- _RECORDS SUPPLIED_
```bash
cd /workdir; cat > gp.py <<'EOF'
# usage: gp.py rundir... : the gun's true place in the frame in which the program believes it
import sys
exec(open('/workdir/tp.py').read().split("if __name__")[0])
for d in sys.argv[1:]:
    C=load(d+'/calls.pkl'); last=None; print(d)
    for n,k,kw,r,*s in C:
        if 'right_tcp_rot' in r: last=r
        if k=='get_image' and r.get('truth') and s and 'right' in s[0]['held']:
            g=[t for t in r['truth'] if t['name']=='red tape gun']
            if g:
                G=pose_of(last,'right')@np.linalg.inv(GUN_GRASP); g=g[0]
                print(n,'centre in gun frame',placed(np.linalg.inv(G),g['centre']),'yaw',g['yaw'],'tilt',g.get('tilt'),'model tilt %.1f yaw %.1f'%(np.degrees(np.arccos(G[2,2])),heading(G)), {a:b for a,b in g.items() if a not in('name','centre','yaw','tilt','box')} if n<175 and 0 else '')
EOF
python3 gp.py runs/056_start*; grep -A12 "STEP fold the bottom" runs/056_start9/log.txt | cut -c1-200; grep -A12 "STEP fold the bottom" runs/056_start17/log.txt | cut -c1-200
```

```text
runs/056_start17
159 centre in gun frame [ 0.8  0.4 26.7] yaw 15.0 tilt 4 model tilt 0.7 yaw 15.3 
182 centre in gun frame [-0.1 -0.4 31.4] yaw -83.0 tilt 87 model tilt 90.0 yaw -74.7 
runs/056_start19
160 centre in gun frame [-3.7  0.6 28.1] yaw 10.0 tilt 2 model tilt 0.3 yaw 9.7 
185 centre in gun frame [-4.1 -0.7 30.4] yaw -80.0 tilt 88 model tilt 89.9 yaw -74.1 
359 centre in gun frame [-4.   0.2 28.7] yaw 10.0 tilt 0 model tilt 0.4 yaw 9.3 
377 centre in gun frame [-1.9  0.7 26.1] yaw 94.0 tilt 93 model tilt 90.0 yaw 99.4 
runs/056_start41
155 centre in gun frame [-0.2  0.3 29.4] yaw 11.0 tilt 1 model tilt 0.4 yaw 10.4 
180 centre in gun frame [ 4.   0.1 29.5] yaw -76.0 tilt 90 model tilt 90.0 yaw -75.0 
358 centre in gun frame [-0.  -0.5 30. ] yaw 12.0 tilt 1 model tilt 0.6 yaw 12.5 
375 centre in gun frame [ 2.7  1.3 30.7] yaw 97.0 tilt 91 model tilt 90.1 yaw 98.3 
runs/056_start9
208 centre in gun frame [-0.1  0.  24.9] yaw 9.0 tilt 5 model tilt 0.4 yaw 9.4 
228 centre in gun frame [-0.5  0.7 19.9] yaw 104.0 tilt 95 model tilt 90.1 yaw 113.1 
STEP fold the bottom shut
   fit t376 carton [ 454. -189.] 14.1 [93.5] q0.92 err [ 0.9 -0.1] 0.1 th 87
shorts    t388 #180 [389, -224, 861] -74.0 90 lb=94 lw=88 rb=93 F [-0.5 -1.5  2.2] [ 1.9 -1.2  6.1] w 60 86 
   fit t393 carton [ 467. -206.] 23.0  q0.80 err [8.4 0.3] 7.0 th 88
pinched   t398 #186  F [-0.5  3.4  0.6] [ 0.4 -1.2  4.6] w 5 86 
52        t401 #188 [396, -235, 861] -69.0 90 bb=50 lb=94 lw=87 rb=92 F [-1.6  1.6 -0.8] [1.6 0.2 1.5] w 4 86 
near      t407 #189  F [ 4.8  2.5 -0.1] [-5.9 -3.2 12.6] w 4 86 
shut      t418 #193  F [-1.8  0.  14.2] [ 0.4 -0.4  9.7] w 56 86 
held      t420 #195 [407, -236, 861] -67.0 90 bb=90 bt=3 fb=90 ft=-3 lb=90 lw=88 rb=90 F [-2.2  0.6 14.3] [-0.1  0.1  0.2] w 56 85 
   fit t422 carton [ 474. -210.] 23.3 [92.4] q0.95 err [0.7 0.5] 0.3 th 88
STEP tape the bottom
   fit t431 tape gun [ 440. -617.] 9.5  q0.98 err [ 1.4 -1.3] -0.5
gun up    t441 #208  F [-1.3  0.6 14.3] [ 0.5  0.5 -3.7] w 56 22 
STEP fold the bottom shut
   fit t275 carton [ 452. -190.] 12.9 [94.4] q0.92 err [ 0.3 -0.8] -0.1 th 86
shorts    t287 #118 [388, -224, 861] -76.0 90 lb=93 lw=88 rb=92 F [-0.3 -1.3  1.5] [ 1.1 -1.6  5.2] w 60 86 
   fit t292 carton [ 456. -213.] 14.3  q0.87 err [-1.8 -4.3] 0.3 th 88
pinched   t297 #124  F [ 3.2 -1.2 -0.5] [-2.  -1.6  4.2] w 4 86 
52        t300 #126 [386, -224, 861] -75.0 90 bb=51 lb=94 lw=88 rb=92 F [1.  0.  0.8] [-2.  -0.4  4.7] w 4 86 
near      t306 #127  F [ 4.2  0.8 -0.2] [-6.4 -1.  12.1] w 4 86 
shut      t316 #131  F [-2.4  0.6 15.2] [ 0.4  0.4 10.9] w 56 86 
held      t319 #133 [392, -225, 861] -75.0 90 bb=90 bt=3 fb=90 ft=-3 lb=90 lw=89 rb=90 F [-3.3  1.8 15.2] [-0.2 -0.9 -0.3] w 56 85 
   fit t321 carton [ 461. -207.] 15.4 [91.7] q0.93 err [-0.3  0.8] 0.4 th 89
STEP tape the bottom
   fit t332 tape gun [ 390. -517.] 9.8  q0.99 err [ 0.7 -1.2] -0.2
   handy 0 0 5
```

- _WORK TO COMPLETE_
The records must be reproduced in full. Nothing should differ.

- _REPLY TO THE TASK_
```bash
cd /workdir; cat > gp.py <<'EOF'
# usage: gp.py rundir... : the gun's true place in the frame in which the program believes it
import sys
exec(open('/workdir/tp.py').read().split("if __name__")[0])
for d in sys.argv[1:]:
    C=load(d+'/calls.pkl'); last=None; print(d)
    for n,k,kw,r,*s in C:
        if 'right_tcp_rot' in r: last=r
        if k=='get_image' and r.get('truth') and s and 'right' in s[0]['held']:
            g=[t for t in r['truth'] if t['name']=='red tape gun']
            if g:
                G=pose_of(last,'right')@np.linalg.inv(GUN_GRASP); g=g[0]
                print(n,'centre in gun frame',placed(np.linalg.inv(G),g['centre']),'yaw',g['yaw'],'tilt',g.get('tilt'),'model tilt %.1f yaw %.1f'%(np.degrees(np.arccos(G[2,2])),heading(G)), {a:b for a,b in g.items() if a not in('name','centre','yaw','tilt','box')} if n<175 and 0 else '')
EOF
python3 gp.py runs/056_start*; grep -A12 "STEP fold the bottom" runs/056_start9/log.txt | cut -c1-200; grep -A12 "STEP fold the bottom" runs/056_start17/log.txt | cut -c1-200
```

```text
runs/056_start17
159 centre in gun frame [ 0.8  0.4 26.7] yaw 15.0 tilt 4 model tilt 0.7 yaw 15.3 
182 centre in gun frame [-0.1 -0.4 31.4] yaw -83.0 tilt 87 model tilt 90.0 yaw -74.7 
runs/056_start19
160 centre in gun frame [-3.7  0.6 28.1] yaw 10.0 tilt 2 model tilt 0.3 yaw 9.7 
185 centre in gun frame [-4.1 -0.7 30.4] yaw -80.0 tilt 88 model tilt 89.9 yaw -74.1 
359 centre in gun frame [-4.   0.2 28.7] yaw 10.0 tilt 0 model tilt 0.4 yaw 9.3 
377 centre in gun frame [-1.9  0.7 26.1] yaw 94.0 tilt 93 model tilt 90.0 yaw 99.4 
runs/056_start41
155 centre in gun frame [-0.2  0.3 29.4] yaw 11.0 tilt 1 model tilt 0.4 yaw 10.4 
180 centre in gun frame [ 4.   0.1 29.5] yaw -76.0 tilt 90 model tilt 90.0 yaw -75.0 
358 centre in gun frame [-0.  -0.5 30. ] yaw 12.0 tilt 1 model tilt 0.6 yaw 12.5 
375 centre in gun frame [ 2.7  1.3 30.7] yaw 97.0 tilt 91 model tilt 90.1 yaw 98.3 
runs/056_start9
208 centre in gun frame [-0.1  0.  24.9] yaw 9.0 tilt 5 model tilt 0.4 yaw 9.4 
228 centre in gun frame [-0.5  0.7 19.9] yaw 104.0 tilt 95 model tilt 90.1 yaw 113.1 
STEP fold the bottom shut
   fit t376 carton [ 454. -189.] 14.1 [93.5] q0.92 err [ 0.9 -0.1] 0.1 th 87
shorts    t388 #180 [389, -224, 861] -74.0 90 lb=94 lw=88 rb=93 F [-0.5 -1.5  2.2] [ 1.9 -1.2  6.1] w 60 86 
   fit t393 carton [ 467. -206.] 23.0  q0.80 err [8.4 0.3] 7.0 th 88
pinched   t398 #186  F [-0.5  3.4  0.6] [ 0.4 -1.2  4.6] w 5 86 
52        t401 #188 [396, -235, 861] -69.0 90 bb=50 lb=94 lw=87 rb=92 F [-1.6  1.6 -0.8] [1.6 0.2 1.5] w 4 86 
near      t407 #189  F [ 4.8  2.5 -0.1] [-5.9 -3.2 12.6] w 4 86 
shut      t418 #193  F [-1.8  0.  14.2] [ 0.4 -0.4  9.7] w 56 86 
held      t420 #195 [407, -236, 861] -67.0 90 bb=90 bt=3 fb=90 ft=-3 lb=90 lw=88 rb=90 F [-2.2  0.6 14.3] [-0.1  0.1  0.2] w 56 85 
   fit t422 carton [ 474. -210.] 23.3 [92.4] q0.95 err [0.7 0.5] 0.3 th 88
STEP tape the bottom
   fit t431 tape gun [ 440. -617.] 9.5  q0.98 err [ 1.4 -1.3] -0.5
gun up    t441 #208  F [-1.3  0.6 14.3] [ 0.5  0.5 -3.7] w 56 22 
STEP fold the bottom shut
   fit t275 carton [ 452. -190.] 12.9 [94.4] q0.92 err [ 0.3 -0.8] -0.1 th 86
shorts    t287 #118 [388, -224, 861] -76.0 90 lb=93 lw=88 rb=92 F [-0.3 -1.3  1.5] [ 1.1 -1.6  5.2] w 60 86 
   fit t292 carton [ 456. -213.] 14.3  q0.87 err [-1.8 -4.3] 0.3 th 88
pinched   t297 #124  F [ 3.2 -1.2 -0.5] [-2.  -1.6  4.2] w 4 86 
52        t300 #126 [386, -224, 861] -75.0 90 bb=51 lb=94 lw=88 rb=92 F [1.  0.  0.8] [-2.  -0.4  4.7] w 4 86 
near      t306 #127  F [ 4.2  0.8 -0.2] [-6.4 -1.  12.1] w 4 86 
shut      t316 #131  F [-2.4  0.6 15.2] [ 0.4  0.4 10.9] w 56 86 
held      t319 #133 [392, -225, 861] -75.0 90 bb=90 bt=3 fb=90 ft=-3 lb=90 lw=89 rb=90 F [-3.3  1.8 15.2] [-0.2 -0.9 -0.3] w 56 85 
   fit t321 carton [ 461. -207.] 15.4 [91.7] q0.93 err [-0.3  0.8] 0.4 th 89
STEP tape the bottom
   fit t332 tape gun [ 390. -517.] 9.8  q0.99 err [ 0.7 -1.2] -0.2
   handy 0 0 5
```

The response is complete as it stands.